Nestled on the edge of Marina Baie des Anges, facing the boat masts and a towering residential complex, La Flibuste-Martin’s is the first Michelin-starred restaurant in Villeneuve-Loubet. Chef Eugénie Béziat connects diners to the fruits of land and sea with classic French cooking. On the menu? A selection of dishes representing fire, earth, air and water: saddle of local lamb, Giol oysters from Tamaris Bay, sweetbreads with Provençal celery and lavender from Gréolières. Go with the six-course menu and finish with the sumptuous desserts.

The Riviera’s beautiful light has always drawn artists. Matisse, Chagall, Picasso and Renoir all spent time here and the tradition continues: The Colombe d’Or, a hotel and restaurant in the hilltop town of Saint-Paul de Vence, has welcomed some of the most important artists of the 20th century.

The owners, the Roux family, would often exchange lodgings for works of art. A sign at the hotel entrance reads: “Ici on loge à cheval, à pied ou en peinture.“ This roughly translates as “here we host those on horseback, on foot or with paintings.“ Guests come for the food, but stay for the artworks adorning hotel rooms, hallways, the dining room and the courtyard – all displayed without labels or plaques and making for a lovely guessing game.

Nice and further inland

The region’s hub, Nice, is an obvious base for exploring the region. As France’s fifth largest city, it is unusual for having vineyards within its city limits. Under their own appellation since 1941, white, red and rosé AOC Bellet wines grow in the hills above the town. The dark grapes Braquet and Folle Noire are of particular note, so wine tasting is an option, too.

You must not miss the historic centre of Nice, Vieux Nice. Wander the streets: along and around Cours Saleya, you will find beautiful trompe l’oeil buildings amidst bistros offering hearty Niçoise specialities. This is the place to come for fresh soupe au pistou, a summery soup with France’s answer to pesto sauce; or pissaladière, a savoury tart topped with onions, olives and anchovies. At the port of Nice, fishermen tumble forth the day’s catch which then features heavily on the local menus. Go for rouget (red mullet), loup de mer (sea bass) served on coarse salt with a simple wedge of lemon or tellines, tiny clams steamed with parsley.

You can follow the Route du Sel (salt route) which traces the old trade route from Nice through the Vésubie Valley via the village of St-Martin-Vésubie to Italy. An endless zigzag of mules carried goods across the mountains to Italy, monitored by the gabelous, customs officers who collected the gabelle du sel de Nice, the unpopular salt tax. The ancient stone buildings are hidden gems – in St-Martin-Vésubie you can see the listed Maison Gubernatis where the mule cargo was checked and weighed, and the occasional contraband salt smuggler passed.

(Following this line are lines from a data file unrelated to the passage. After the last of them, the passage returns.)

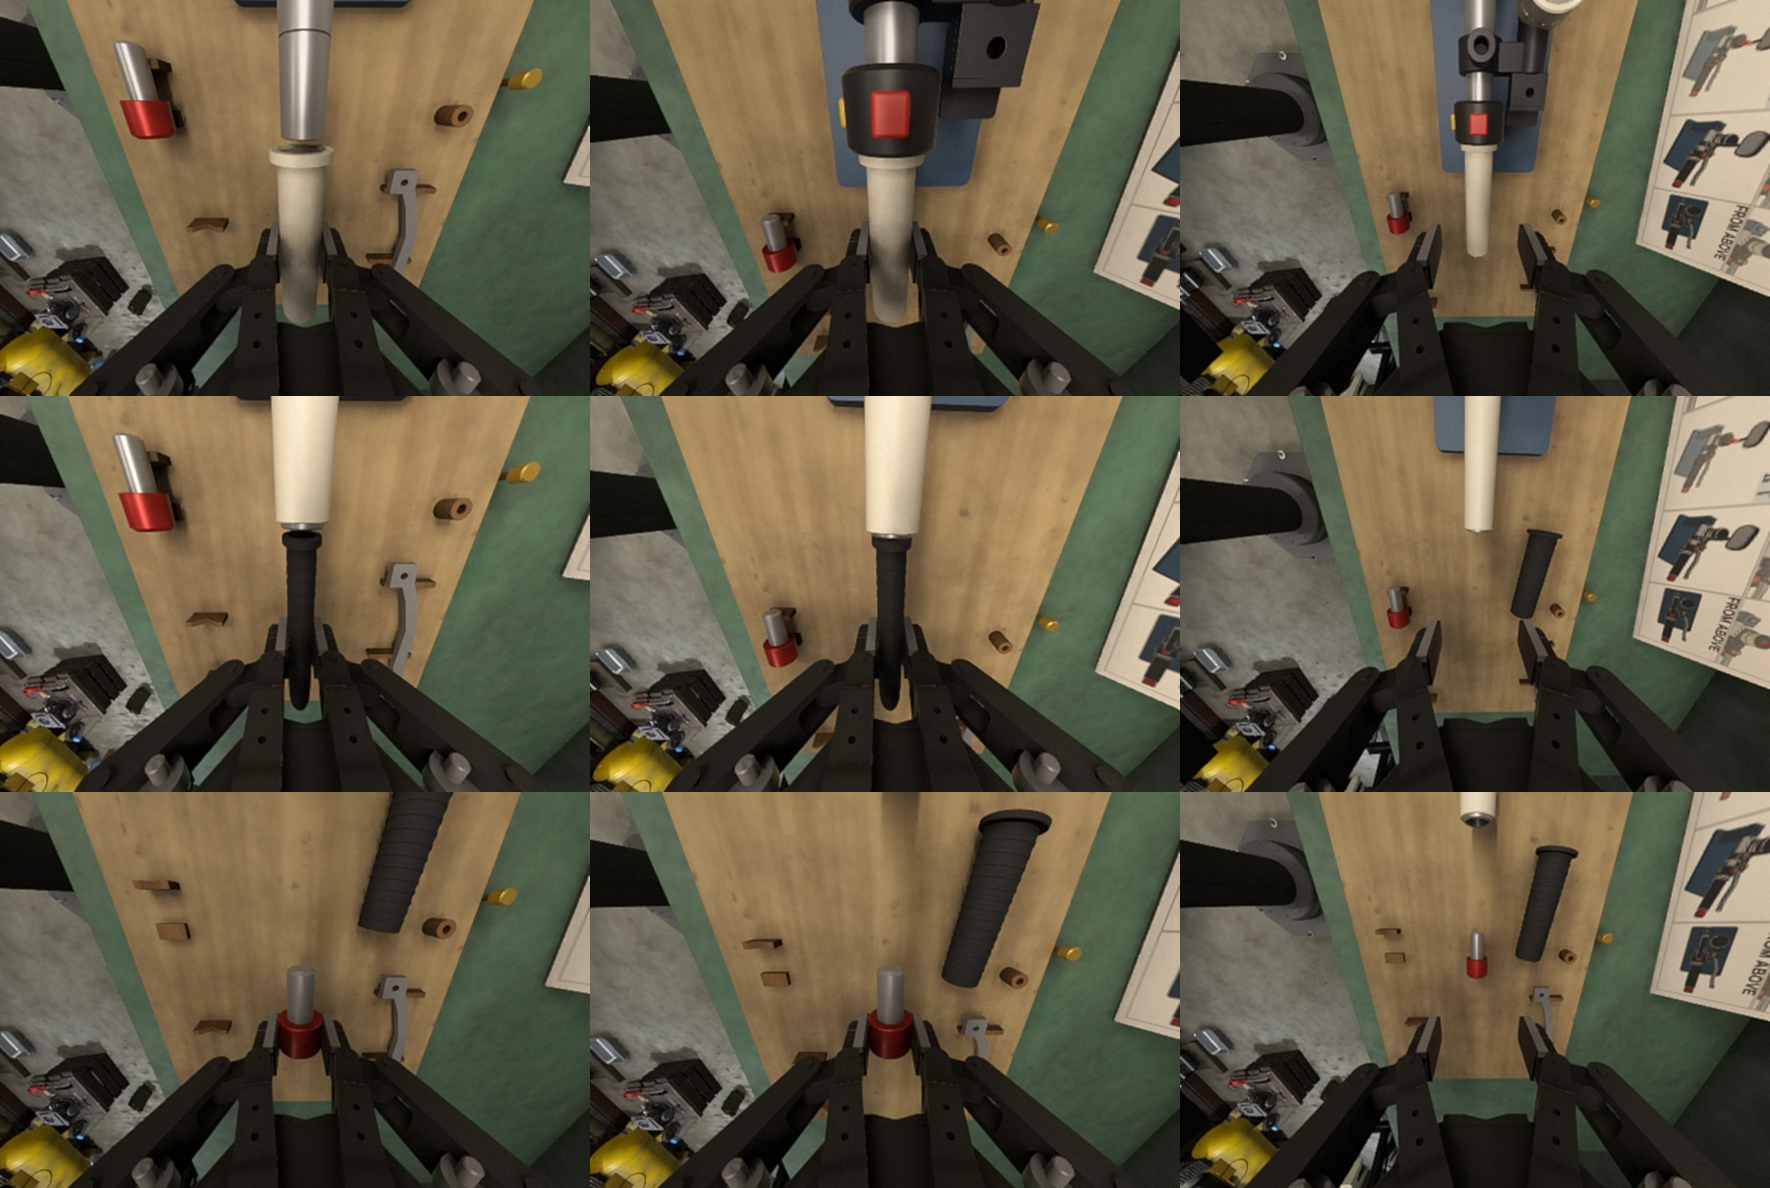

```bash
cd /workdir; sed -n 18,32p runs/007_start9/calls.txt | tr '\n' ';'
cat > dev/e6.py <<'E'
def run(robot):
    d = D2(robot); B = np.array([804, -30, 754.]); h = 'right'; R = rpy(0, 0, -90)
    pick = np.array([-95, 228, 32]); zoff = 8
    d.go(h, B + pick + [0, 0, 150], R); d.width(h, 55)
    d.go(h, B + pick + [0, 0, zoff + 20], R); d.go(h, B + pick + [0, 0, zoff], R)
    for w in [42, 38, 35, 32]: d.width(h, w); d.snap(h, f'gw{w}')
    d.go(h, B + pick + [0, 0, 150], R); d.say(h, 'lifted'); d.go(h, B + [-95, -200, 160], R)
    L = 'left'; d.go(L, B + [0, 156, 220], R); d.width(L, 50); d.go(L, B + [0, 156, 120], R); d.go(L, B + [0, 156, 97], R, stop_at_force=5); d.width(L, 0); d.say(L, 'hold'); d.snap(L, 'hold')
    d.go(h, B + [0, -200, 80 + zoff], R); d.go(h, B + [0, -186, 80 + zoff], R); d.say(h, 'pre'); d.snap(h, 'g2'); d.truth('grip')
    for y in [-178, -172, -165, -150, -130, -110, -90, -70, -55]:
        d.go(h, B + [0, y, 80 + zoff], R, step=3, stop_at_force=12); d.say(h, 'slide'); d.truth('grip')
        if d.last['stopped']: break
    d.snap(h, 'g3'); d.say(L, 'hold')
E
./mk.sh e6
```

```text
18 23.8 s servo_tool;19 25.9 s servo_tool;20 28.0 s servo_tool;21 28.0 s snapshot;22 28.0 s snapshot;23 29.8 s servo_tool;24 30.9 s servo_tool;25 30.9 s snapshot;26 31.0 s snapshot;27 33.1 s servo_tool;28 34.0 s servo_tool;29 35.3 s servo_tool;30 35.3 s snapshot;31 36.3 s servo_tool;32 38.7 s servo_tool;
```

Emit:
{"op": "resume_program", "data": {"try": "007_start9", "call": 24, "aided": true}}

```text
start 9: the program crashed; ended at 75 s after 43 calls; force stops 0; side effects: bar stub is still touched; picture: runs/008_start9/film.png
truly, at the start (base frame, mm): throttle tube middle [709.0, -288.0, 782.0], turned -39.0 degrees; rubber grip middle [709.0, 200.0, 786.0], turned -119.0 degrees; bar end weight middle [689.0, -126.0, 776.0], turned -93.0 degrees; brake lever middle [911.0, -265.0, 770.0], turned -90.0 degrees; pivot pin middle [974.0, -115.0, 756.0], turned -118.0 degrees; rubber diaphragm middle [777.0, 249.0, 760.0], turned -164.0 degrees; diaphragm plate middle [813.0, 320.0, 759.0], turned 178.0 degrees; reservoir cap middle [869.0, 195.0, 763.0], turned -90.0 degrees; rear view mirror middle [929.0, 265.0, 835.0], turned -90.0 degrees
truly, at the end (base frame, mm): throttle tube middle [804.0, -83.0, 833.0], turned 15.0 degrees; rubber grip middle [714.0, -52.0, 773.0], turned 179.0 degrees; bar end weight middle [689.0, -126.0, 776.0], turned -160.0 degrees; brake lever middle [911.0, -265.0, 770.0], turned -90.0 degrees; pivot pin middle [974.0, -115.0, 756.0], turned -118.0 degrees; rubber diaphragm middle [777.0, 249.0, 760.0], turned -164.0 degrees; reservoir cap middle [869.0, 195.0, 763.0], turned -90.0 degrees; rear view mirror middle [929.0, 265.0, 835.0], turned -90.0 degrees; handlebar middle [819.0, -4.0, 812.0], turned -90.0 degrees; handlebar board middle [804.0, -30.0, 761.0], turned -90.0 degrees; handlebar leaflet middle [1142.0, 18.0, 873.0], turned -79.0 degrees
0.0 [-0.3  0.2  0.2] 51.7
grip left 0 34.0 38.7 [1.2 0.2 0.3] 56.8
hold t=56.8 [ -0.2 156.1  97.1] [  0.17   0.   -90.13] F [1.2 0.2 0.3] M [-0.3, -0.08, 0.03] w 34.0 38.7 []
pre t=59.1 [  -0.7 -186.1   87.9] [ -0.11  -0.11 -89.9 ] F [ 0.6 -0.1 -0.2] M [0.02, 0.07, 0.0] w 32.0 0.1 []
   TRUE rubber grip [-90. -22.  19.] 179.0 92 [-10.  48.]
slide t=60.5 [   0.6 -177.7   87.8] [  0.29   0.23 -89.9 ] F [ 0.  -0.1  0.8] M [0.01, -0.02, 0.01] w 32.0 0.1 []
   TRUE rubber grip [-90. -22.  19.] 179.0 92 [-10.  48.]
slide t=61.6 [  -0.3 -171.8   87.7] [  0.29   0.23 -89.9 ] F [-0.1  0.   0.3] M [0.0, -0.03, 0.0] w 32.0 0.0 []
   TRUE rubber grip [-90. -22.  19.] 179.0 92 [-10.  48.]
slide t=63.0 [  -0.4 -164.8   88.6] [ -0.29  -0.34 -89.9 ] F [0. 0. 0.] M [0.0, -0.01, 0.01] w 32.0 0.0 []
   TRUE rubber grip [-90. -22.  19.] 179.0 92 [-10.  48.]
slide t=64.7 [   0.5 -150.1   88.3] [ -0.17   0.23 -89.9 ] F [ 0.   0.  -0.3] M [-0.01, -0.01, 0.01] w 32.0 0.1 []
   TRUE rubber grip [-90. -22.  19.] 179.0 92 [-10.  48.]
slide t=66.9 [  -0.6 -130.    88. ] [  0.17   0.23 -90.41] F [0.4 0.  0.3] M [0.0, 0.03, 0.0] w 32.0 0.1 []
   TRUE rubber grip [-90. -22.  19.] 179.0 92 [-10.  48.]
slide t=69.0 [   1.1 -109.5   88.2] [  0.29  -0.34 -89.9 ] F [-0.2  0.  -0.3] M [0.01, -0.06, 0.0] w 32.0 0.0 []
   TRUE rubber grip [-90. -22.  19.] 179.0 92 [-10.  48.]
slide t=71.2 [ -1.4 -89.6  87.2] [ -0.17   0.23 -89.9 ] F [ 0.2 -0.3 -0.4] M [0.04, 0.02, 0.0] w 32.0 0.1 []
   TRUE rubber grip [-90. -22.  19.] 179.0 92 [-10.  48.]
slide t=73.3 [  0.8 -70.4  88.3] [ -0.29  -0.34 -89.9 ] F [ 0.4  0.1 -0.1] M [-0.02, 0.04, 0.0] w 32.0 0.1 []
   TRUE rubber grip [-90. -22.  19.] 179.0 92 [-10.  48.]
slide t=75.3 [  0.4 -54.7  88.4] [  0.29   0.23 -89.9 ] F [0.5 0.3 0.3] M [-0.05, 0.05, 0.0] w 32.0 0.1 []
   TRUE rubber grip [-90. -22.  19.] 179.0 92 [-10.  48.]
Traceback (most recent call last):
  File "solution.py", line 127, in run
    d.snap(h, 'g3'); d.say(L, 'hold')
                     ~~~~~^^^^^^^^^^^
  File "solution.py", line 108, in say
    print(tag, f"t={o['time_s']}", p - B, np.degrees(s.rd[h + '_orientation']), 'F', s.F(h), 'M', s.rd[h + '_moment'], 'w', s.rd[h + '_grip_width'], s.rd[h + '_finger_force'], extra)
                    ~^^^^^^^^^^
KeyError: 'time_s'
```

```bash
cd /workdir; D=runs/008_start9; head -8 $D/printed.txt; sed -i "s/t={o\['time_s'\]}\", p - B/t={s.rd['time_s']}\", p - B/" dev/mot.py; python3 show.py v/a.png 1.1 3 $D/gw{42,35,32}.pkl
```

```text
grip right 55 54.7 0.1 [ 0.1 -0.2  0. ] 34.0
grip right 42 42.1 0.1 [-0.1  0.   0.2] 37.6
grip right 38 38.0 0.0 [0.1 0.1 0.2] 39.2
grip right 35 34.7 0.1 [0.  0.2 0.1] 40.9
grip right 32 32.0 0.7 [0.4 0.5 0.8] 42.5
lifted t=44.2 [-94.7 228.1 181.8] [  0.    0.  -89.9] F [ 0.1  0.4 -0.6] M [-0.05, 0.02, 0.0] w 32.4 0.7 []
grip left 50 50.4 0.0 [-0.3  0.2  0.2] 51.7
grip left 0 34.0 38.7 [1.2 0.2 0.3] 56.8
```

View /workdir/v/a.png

It is worth coming away from the busy coast to explore further inland. Pastures, craggy gorges, lakes and pine forests offer a slower pace. You should make your way back to the coast on the famous Moyenne Corniche, one of three stunning panoramic routes, carved into the rocks in the 1920s. It will take you from the mountains to the sea in less than an hour, passing the hilltop village of Éze. The route offers views of Villefranche-sur-Mer and, to the east, the Principality of Monaco’s high rise buildings pushing against the sky.

Monaco has always been fantastical with its heady combination of luxury yachts, Formula 1 racing, the Prince’s Palace and Casino de Monte-Carlo. High-end dining is right at home here but if you want something more earthy, head to the Marché de la Condamine tucked behind Port Hercules. You will find Monégasque fare such as barbagiuan, a savoury pastry stuffed with Swiss chard and ricotta, or stocafi, a dish of dried cod, simmered in tomato sauce, vegetables and black olives. Get just the right local buzz with a local gin and tonic: the Distillerie de Monaco’s is infused with local oranges and lemon thyme.

First Citrus, then Saint-Tropez

If fruit is your thing, head to Menton. It is the perfect antidote to Monaco. The town is famed for its lemons, prized by top chefs for their vibrancy, lack of bitterness and the high oil content of their peel. Locals sit in the sunshine on the gentle curve of Plage des Sablettes, chatting away. Making your way back west along the coast, Saint-Tropez awaits.

With its small harbour, pastel buildings, exclusive beach clubs, boutique hotels and some serious high-end shopping, it is emblematic of the entrire coast. What makes Saint-Tropez stand out is its unusual mix of relaxed, small-town flair and understated glamour. Notwithstanding the luxury yachts, the authentic, southern French charm that draws revellers and celebrities alike has been preserved. A day at one of its legendary beach clubs along Plage de Pampelonne is a must. Club 55 still carries off its inimitable mix of effortless style and simplicity.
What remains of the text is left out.